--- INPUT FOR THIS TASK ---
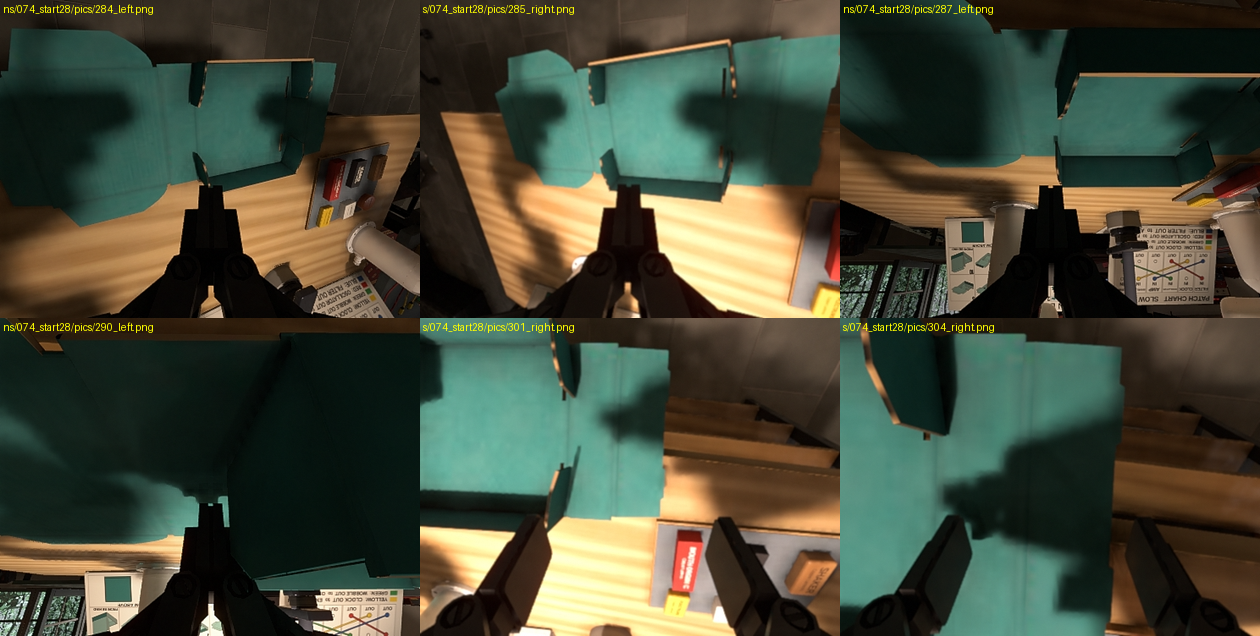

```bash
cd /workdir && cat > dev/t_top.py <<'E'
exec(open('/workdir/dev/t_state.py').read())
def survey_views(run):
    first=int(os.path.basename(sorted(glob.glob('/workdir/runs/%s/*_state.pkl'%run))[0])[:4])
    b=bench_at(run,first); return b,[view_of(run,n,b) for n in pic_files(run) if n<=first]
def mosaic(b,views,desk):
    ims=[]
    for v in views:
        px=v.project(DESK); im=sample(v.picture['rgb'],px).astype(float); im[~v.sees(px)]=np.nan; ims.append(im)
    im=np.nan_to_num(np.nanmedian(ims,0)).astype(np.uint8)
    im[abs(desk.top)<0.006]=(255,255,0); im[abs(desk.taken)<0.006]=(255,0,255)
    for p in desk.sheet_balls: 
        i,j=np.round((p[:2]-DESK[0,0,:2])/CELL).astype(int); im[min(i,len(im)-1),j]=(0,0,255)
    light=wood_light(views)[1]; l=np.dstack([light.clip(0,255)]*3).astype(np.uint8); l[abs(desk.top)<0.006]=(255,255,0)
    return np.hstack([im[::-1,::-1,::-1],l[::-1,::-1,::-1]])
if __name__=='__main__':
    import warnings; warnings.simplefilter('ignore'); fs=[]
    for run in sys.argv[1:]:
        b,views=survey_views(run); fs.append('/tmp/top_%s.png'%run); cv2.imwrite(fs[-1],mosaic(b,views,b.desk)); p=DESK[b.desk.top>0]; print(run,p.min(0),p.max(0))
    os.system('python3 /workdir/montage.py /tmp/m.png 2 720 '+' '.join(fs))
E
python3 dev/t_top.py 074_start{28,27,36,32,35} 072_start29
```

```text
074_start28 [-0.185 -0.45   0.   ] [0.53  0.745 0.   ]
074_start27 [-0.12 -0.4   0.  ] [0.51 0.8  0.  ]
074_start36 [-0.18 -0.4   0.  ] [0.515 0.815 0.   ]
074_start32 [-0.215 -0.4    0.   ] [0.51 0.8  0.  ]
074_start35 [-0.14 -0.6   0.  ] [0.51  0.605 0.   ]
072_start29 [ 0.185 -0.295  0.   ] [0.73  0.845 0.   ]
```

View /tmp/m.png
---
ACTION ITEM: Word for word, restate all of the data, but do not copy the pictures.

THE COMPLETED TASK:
```bash
cd /workdir && cat > dev/t_top.py <<'E'
exec(open('/workdir/dev/t_state.py').read())
def survey_views(run):
    first=int(os.path.basename(sorted(glob.glob('/workdir/runs/%s/*_state.pkl'%run))[0])[:4])
    b=bench_at(run,first); return b,[view_of(run,n,b) for n in pic_files(run) if n<=first]
def mosaic(b,views,desk):
    ims=[]
    for v in views:
        px=v.project(DESK); im=sample(v.picture['rgb'],px).astype(float); im[~v.sees(px)]=np.nan; ims.append(im)
    im=np.nan_to_num(np.nanmedian(ims,0)).astype(np.uint8)
    im[abs(desk.top)<0.006]=(255,255,0); im[abs(desk.taken)<0.006]=(255,0,255)
    for p in desk.sheet_balls: 
        i,j=np.round((p[:2]-DESK[0,0,:2])/CELL).astype(int); im[min(i,len(im)-1),j]=(0,0,255)
    light=wood_light(views)[1]; l=np.dstack([light.clip(0,255)]*3).astype(np.uint8); l[abs(desk.top)<0.006]=(255,255,0)
    return np.hstack([im[::-1,::-1,::-1],l[::-1,::-1,::-1]])
if __name__=='__main__':
    import warnings; warnings.simplefilter('ignore'); fs=[]
    for run in sys.argv[1:]:
        b,views=survey_views(run); fs.append('/tmp/top_%s.png'%run); cv2.imwrite(fs[-1],mosaic(b,views,b.desk)); p=DESK[b.desk.top>0]; print(run,p.min(0),p.max(0))
    os.system('python3 /workdir/montage.py /tmp/m.png 2 720 '+' '.join(fs))
E
python3 dev/t_top.py 074_start{28,27,36,32,35} 072_start29
```

```text
074_start28 [-0.185 -0.45   0.   ] [0.53  0.745 0.   ]
074_start27 [-0.12 -0.4   0.  ] [0.51 0.8  0.  ]
074_start36 [-0.18 -0.4   0.  ] [0.515 0.815 0.   ]
074_start32 [-0.215 -0.4    0.   ] [0.51 0.8  0.  ]
074_start35 [-0.14 -0.6   0.  ] [0.51  0.605 0.   ]
072_start29 [ 0.185 -0.295  0.   ] [0.73  0.845 0.   ]
```

View /tmp/m.png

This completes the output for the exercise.